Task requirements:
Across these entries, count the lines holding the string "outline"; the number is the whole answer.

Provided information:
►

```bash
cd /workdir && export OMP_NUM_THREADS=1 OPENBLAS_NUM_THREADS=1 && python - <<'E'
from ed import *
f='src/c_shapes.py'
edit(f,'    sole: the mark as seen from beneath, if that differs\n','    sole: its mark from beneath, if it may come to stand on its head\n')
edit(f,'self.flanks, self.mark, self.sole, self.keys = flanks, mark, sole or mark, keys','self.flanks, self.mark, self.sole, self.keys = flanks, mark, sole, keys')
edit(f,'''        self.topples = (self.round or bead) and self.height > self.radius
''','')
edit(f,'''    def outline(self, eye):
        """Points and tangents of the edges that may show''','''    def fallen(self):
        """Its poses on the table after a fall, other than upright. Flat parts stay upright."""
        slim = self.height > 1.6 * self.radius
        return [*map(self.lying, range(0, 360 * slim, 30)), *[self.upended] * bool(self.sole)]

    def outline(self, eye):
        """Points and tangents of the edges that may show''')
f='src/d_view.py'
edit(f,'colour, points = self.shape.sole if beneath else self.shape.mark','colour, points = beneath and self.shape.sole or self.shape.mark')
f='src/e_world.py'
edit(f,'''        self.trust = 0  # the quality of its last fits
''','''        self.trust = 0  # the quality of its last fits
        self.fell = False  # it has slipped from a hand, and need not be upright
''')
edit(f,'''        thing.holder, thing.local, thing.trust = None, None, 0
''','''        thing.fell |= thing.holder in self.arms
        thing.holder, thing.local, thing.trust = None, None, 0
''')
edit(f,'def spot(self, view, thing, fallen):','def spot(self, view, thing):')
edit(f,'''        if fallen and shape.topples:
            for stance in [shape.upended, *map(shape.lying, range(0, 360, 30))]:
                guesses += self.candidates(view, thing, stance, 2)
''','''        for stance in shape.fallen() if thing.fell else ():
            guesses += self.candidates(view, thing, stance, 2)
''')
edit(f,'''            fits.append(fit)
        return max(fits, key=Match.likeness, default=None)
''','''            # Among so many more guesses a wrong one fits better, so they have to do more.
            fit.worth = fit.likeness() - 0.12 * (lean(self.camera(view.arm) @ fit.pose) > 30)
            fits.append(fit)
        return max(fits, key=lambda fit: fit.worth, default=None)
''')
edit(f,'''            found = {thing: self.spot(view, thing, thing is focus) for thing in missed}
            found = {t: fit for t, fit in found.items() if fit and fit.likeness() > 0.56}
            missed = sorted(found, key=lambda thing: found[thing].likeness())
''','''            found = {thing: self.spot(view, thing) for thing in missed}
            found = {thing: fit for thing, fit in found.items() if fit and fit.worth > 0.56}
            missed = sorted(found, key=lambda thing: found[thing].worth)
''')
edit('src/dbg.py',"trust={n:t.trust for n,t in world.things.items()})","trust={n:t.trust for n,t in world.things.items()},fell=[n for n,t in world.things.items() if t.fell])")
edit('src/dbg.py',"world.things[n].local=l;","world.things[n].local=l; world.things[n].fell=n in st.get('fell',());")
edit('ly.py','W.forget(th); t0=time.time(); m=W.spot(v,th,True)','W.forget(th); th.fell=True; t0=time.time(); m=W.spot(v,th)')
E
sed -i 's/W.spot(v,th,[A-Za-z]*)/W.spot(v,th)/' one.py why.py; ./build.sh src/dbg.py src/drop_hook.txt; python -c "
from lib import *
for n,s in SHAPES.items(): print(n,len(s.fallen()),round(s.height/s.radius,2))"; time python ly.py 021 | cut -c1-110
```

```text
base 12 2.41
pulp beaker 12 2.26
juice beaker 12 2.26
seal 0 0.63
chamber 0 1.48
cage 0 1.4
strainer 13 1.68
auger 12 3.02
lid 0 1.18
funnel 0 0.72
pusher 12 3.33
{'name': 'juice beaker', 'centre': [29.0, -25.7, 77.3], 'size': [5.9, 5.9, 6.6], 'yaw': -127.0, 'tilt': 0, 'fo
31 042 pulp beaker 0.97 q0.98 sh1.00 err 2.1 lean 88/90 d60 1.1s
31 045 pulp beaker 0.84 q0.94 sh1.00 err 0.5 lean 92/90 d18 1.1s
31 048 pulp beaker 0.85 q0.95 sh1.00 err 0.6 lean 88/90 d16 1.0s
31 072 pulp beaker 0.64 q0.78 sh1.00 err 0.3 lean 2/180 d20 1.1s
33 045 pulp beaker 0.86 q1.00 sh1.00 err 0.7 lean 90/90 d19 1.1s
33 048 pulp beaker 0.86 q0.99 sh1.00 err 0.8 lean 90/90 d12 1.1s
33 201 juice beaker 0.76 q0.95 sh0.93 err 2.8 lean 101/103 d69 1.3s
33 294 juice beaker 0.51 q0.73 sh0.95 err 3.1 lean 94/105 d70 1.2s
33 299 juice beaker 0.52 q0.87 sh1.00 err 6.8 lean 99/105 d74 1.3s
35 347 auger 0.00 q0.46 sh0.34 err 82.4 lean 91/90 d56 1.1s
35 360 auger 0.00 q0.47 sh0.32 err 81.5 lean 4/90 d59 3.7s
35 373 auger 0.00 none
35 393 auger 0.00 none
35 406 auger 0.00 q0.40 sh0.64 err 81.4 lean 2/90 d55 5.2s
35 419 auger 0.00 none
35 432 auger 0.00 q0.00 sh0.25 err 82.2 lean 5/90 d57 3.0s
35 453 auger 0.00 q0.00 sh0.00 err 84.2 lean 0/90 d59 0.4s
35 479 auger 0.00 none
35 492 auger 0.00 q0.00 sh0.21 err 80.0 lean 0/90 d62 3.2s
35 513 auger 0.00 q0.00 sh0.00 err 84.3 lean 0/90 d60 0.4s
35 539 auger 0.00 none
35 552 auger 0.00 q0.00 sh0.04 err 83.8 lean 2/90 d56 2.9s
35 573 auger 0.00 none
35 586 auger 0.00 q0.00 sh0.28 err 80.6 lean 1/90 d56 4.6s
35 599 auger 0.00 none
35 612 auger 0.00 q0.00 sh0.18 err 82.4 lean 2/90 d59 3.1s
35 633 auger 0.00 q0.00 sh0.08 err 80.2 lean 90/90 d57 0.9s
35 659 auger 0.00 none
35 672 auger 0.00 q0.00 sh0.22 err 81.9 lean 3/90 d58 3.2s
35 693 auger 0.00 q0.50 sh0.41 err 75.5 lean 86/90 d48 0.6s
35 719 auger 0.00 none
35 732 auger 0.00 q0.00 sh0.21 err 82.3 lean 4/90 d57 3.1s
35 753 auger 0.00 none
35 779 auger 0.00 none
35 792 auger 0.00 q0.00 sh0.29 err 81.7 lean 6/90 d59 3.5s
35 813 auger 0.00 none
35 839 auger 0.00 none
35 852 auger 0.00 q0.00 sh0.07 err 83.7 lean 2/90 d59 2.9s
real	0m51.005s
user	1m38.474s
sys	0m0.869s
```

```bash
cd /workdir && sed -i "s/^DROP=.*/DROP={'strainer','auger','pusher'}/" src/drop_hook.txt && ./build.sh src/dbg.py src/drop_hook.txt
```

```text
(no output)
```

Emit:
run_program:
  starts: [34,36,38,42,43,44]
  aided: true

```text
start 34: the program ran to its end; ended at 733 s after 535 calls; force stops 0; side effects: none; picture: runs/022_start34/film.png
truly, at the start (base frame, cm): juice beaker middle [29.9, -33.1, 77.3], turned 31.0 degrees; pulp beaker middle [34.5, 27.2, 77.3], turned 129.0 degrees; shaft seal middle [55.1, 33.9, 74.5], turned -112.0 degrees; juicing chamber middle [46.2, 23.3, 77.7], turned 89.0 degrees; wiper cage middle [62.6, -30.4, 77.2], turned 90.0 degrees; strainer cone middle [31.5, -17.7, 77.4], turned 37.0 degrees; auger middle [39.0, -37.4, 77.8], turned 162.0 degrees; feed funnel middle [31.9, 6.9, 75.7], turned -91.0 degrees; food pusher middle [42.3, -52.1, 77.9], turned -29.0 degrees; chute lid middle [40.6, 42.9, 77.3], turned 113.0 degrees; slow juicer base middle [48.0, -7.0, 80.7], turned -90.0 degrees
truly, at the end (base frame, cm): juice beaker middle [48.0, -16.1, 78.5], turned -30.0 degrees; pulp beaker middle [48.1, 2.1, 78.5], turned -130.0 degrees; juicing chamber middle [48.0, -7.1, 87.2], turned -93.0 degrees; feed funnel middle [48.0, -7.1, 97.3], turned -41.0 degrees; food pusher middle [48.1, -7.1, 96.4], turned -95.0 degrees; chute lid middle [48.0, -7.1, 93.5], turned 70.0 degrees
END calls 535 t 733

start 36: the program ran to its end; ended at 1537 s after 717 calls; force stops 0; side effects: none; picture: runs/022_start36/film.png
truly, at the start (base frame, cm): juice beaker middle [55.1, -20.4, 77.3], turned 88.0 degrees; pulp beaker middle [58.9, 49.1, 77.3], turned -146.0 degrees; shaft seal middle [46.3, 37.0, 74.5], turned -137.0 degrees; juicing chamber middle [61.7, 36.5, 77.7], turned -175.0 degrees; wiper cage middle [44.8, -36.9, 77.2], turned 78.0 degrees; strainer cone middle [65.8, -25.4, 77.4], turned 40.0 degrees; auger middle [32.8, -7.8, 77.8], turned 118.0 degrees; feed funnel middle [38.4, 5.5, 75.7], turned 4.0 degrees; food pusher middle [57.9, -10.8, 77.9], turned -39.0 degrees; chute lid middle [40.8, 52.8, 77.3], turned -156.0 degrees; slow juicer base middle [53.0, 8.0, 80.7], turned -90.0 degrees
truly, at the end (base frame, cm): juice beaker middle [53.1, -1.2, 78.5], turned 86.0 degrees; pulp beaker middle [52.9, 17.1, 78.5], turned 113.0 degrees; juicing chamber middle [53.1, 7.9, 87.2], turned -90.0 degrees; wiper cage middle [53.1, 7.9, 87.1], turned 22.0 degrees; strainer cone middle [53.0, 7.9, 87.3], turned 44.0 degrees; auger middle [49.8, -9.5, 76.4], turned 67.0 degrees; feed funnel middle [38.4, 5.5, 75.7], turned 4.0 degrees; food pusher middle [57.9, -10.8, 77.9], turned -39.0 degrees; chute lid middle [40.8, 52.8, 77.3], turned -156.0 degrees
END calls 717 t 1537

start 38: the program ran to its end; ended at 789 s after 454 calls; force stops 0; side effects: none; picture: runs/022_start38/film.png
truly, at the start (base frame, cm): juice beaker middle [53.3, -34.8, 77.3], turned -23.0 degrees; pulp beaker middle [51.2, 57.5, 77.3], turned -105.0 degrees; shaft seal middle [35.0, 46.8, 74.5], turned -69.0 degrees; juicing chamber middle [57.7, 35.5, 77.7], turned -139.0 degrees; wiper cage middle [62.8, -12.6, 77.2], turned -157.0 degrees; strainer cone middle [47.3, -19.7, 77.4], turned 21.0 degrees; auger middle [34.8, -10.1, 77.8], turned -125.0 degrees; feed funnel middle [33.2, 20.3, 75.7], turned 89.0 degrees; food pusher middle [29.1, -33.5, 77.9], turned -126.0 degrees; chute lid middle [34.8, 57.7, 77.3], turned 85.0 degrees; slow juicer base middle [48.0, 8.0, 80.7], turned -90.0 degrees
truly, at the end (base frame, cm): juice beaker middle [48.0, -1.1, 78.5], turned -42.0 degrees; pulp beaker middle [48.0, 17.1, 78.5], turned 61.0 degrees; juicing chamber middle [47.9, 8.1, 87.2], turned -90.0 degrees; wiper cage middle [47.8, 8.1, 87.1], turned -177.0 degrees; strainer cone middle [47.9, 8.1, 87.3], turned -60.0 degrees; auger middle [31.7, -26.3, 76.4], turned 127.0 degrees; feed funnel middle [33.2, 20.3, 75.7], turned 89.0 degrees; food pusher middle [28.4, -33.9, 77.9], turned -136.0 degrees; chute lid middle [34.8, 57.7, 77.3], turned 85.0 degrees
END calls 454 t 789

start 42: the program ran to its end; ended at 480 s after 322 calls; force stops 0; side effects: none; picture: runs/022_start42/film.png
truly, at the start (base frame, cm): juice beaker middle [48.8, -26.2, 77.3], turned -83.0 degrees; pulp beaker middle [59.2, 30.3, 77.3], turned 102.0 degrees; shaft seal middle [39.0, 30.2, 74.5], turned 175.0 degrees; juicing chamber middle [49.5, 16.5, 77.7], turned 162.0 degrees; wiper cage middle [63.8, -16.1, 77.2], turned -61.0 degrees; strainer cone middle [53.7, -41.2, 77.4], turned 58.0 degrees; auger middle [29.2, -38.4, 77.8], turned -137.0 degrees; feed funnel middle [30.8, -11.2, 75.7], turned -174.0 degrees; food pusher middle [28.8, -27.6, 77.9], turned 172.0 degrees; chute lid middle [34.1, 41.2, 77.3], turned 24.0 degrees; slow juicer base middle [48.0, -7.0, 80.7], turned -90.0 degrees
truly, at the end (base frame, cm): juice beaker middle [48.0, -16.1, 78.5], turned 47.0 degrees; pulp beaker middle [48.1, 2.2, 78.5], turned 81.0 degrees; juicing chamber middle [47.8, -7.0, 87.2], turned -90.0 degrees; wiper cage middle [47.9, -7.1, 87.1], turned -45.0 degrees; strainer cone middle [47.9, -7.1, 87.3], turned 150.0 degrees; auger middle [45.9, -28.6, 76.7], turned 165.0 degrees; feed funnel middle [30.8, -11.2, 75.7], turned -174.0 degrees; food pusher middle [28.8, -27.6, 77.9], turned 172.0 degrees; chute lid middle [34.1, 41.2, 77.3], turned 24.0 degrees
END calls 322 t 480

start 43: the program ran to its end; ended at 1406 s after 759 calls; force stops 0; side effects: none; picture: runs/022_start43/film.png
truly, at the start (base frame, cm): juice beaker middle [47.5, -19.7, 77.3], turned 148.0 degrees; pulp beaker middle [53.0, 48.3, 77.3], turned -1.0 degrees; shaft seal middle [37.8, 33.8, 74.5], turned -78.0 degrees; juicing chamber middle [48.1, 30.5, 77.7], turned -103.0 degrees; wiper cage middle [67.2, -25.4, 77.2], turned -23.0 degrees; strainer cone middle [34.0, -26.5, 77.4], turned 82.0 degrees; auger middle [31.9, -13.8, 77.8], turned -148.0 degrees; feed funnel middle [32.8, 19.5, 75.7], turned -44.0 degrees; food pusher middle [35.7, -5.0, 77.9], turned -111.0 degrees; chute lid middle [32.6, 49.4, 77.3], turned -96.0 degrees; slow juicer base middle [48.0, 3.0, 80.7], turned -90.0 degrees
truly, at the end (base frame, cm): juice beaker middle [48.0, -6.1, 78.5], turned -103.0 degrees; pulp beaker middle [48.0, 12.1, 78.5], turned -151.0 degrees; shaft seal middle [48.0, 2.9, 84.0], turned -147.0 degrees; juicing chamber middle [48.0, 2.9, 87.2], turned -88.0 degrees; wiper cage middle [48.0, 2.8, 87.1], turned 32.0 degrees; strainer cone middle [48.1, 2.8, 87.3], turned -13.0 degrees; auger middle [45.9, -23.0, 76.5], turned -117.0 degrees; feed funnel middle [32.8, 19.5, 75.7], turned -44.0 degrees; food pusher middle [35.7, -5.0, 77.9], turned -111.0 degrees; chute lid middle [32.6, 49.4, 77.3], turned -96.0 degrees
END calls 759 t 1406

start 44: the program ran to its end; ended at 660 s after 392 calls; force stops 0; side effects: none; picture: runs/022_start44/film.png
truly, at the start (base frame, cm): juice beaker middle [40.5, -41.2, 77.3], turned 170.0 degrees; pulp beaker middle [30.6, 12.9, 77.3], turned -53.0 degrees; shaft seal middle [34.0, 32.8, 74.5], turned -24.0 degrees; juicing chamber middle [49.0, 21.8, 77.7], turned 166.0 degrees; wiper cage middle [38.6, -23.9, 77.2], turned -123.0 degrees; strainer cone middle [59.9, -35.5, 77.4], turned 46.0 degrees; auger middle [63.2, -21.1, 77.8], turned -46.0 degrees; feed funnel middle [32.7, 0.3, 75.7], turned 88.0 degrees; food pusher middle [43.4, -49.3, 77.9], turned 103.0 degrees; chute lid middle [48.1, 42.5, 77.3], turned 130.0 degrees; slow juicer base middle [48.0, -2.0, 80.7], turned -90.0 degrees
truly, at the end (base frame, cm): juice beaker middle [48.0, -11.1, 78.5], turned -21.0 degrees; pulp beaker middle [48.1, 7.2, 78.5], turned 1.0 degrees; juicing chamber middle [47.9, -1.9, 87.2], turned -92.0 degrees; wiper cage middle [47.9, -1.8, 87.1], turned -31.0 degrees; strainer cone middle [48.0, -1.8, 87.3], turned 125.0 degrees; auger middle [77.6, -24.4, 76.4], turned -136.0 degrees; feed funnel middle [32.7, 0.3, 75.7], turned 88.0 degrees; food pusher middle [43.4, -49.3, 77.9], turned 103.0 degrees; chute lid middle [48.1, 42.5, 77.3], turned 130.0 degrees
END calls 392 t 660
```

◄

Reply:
2